Data di pubblicazione: 16 aprile 2026
Poiché le applicazioni web diventano più complesse, soprattutto con l'aumento dell'AI generativa integrata, la protezione dei dati utente è una priorità assoluta. Per questo motivo annunciamo la prova dell'origine per le liste consentite di connessioni, un nuovo meccanismo di sicurezza che crea un sandbox di rete per documenti e worker.
Sfondo
In un moderno ecosistema web, i dati sensibili vengono costantemente spostati tra client e server. Questa mobilità, combinata con una complessa catena di fornitura di script di terze parti e l'aumento del codice generato dinamicamente dall'AI generativa, aumenta notevolmente il rischio di esfiltrazione dei dati.

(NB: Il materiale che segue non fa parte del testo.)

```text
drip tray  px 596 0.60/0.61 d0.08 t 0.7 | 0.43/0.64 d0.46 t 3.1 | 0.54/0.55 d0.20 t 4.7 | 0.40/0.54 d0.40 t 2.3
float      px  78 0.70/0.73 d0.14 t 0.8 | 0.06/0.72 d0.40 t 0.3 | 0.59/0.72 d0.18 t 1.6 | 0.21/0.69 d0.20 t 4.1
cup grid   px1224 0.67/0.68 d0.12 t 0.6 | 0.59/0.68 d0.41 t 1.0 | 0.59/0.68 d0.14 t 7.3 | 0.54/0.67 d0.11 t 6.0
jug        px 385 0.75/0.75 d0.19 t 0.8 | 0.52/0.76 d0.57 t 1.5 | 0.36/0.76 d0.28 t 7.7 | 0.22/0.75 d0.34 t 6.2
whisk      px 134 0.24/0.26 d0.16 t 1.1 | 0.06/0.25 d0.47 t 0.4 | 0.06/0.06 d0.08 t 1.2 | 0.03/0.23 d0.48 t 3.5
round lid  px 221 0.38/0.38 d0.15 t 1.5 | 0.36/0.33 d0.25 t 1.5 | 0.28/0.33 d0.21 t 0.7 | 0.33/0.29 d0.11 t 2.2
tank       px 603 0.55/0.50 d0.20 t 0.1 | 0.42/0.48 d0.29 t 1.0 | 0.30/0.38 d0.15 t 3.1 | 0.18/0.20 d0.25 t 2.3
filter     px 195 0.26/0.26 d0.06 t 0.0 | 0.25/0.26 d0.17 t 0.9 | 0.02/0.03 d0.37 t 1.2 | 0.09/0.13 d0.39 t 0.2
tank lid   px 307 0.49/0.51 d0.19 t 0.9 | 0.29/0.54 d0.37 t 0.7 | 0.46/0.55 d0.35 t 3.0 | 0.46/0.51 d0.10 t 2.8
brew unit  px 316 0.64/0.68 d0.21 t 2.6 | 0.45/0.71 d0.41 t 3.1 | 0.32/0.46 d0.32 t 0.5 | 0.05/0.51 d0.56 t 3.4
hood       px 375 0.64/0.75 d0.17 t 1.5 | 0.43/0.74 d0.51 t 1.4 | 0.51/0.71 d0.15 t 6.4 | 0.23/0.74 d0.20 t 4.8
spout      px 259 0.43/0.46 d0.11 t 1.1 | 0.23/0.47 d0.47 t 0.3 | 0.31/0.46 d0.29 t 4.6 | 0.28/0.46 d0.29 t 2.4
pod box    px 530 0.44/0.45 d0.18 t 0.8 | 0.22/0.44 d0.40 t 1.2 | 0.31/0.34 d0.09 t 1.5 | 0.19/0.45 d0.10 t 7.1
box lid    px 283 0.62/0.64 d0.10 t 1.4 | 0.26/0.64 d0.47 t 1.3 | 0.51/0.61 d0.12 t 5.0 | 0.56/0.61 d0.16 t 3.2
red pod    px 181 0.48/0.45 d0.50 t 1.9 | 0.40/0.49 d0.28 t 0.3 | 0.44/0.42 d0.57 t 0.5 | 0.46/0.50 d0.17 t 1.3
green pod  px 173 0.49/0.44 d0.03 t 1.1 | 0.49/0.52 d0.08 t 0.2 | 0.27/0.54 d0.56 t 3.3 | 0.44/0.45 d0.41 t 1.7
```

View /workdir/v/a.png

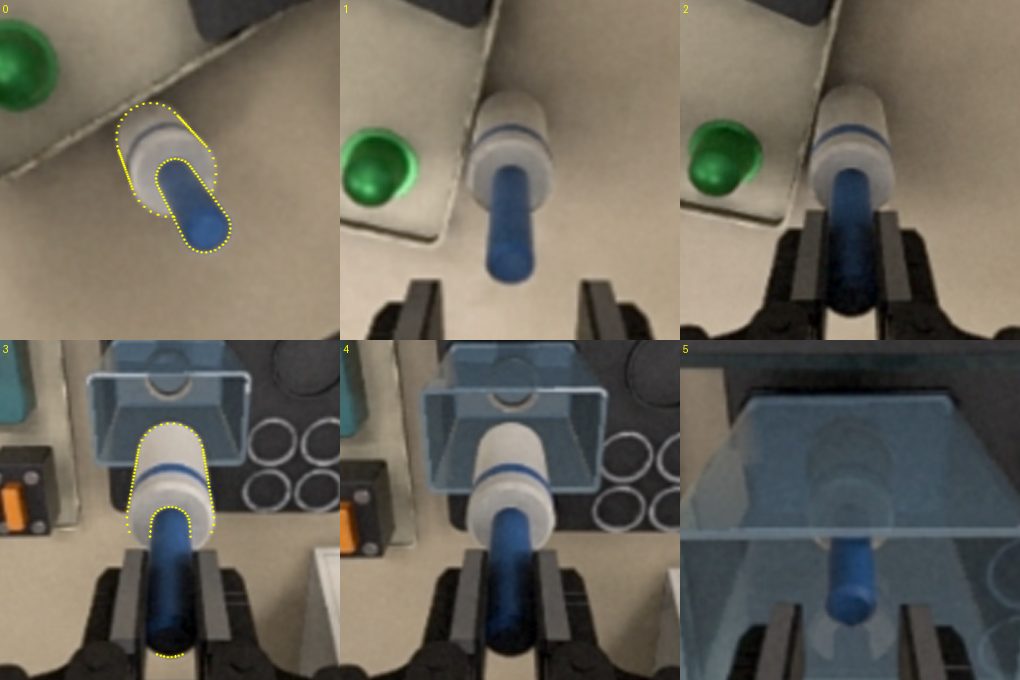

Script dannosi, vulnerabilità nelle librerie in bundle o comportamenti imprevisti nel codice generato dall'AI generativa possono bypassare i controlli a livello di applicazione per inviare informazioni sensibili a endpoint non autorizzati. Sebbene il Content Security Policy (CSP) sia uno strumento potente per controllare cosa può caricare ed eseguire una pagina, gestire la sua complessità per limitare in modo specifico dove una pagina comunica può essere difficile. Ciò spesso porta a policy ampie che lasciano spazio ad attività di rete non autorizzate.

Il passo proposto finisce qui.